No Oil Crisis--yet Many investors fear a return to 1970s-style stagflation. Here's how to prepare your portfolio--and even profit
(MONEY Magazine) – The economy is growing fast enough to spark new hiring, and recent data show an uptick in inflation. Investors have started to worry that interest rates will rise and make the stock market stall. Many of them also have a deeper fear--that oil prices are headed higher and could cause a return to stagflation. In the 1970s that poisonous mix of inflation and sluggish growth knocked down the price/earnings ratio of the average blue chip to less than 15. Given today's much higher P/Es, any move toward stagflation could end the bull market and possibly even trigger another major slump.
There are always factors that might deal the stock market a short-term setback. So it's possible that strife in the Middle East could disrupt oil supplies, causing a price spike that would depress the market temporarily. But barring such a shock, the economy should adjust to higher energy prices. Moreover, there are ways you can protect your portfolio and even profit from more expensive oil.
In fact, the economy is doing fairly well at the moment. Mild inflation isn't necessarily a bad thing this early in a recovery--it simply shows that the economy is gaining steam. Nonetheless, the Federal Reserve may soon start pushing up short-term interest rates. One plausible forecast has the Fed nudging up rates by a quarter of a percentage point sometime this summer and another quarter point after the elections, with at least one more increase likely in 2005.
Those rate hikes would be bad news for bond prices. But they wouldn't necessarily hurt stocks. Over the past 50 years, there have been 11 periods in which short-term interest rates have risen and stocks have gone up as well, according to the Leuthold Group, an institutional investment advisory firm in Minneapolis. During those periods--some of which lasted three years--interest rates typically rose more than two percentage points, while the S&P 500 gained 37% on average and as much as 60% in one case.
The crucial question for long-term investors is whether oil prices are likely to shift higher on a permanent basis. The answer is yes, for the simple reason that the world is running out of cheap oil. As far out as anyone can project, there will be plenty of fossil fuels--and even adequate supplies of petroleum. But the price needed to make new sources of oil available will be significantly higher than those that have prevailed for most of the past 20 years.
The end of cheap oil
The cost of finding and lifting oil varies enormously from place to place. Many of the cheapest oil fields were developed first--both in the U.S. and in the Middle East. After 40 or 50 years, oilfields can decline rapidly--and there's no simple fix. Advanced technology can postpone the problem. But while horizontal drilling and water injection help prolong the life of a field, these techniques don't create more oil--they just recover more of what's already there.
It's evident that irreversible decline has begun in many Middle Eastern fields.
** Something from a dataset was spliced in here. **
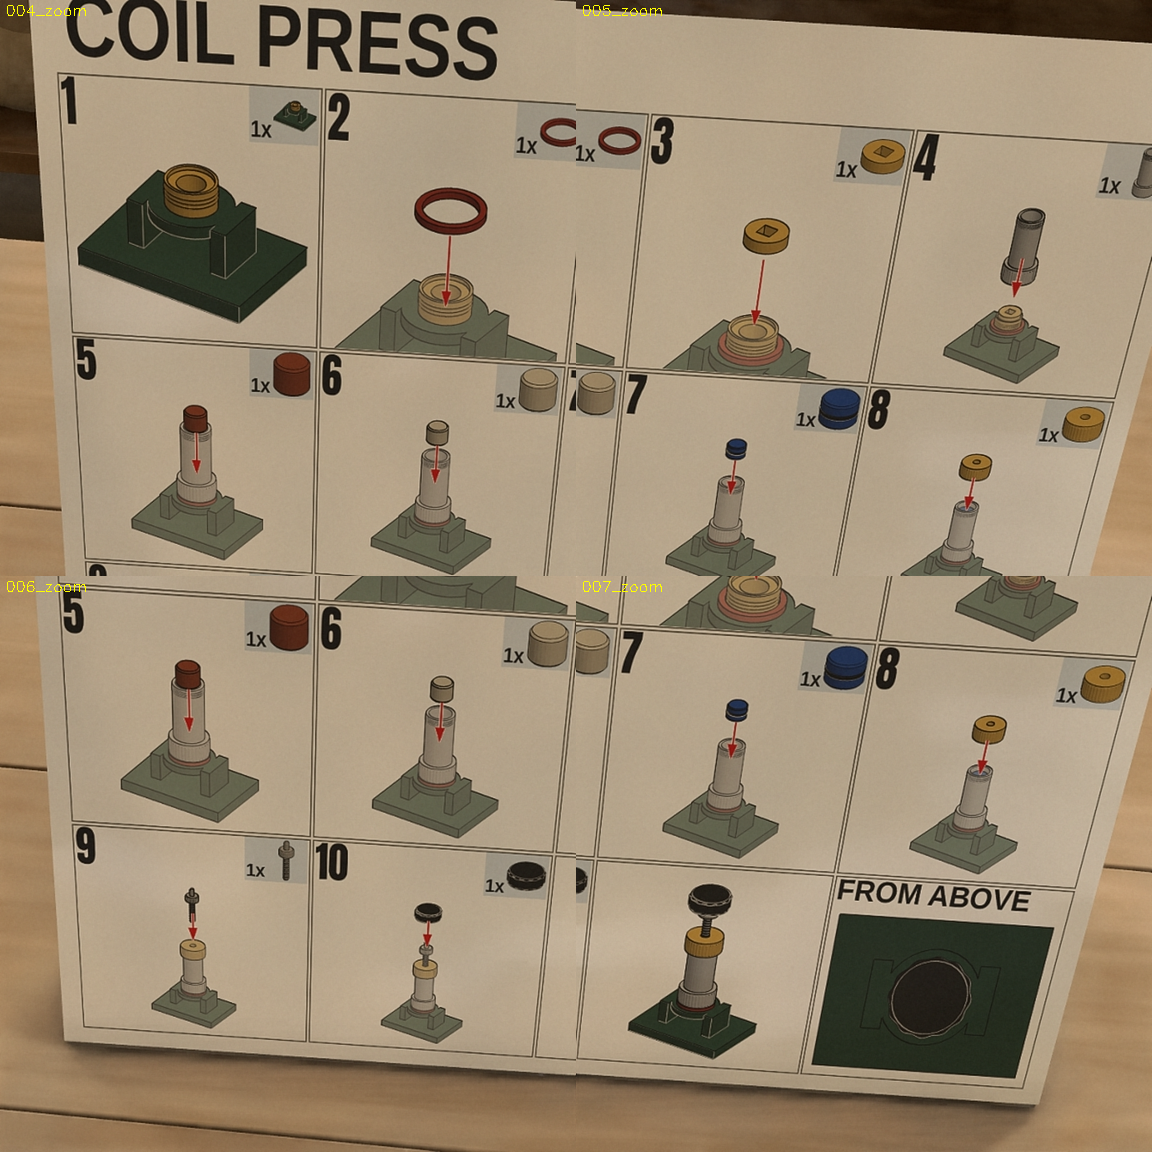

Some wells in Oman, for instance, are yielding 85% water and only 15% oil. Shell, which has substantial production capacity in that country, recently had to write down its proven reserves. And you can expect that the Securities and Exchange Commission will prod all the oil companies to raise their standards for figuring reserves.
Cheap oil can be replaced--but only with more expensive oil. Exploring in less obvious places, drilling offshore, tapping heavy oil and tar sands, synthesizing fuel and adding ethanol to gasoline can all stretch dwindling supplies from older wells. And in some uses oil can be replaced by natural gas, which is still abundant. But over time, the average price of oil will trend higher.
How much higher? Although the price of oil has been close to record levels lately in nominal-dollar terms, it looks quite different after adjusting for inflation (see the chart on the preceding page). Today's $33 oil is less than half the peak 1981 price in 2004 dollars. From here, the oil price is likely to fluctuate in a wide band, but future peaks could easily reach the $40-to-$45 range.
Smart moves to make now
There are three ways to benefit from an uptrend in oil prices. The most defensive is to invest in large integrated oils, such as ConocoPhillips and ExxonMobil, to diversify your portfolio.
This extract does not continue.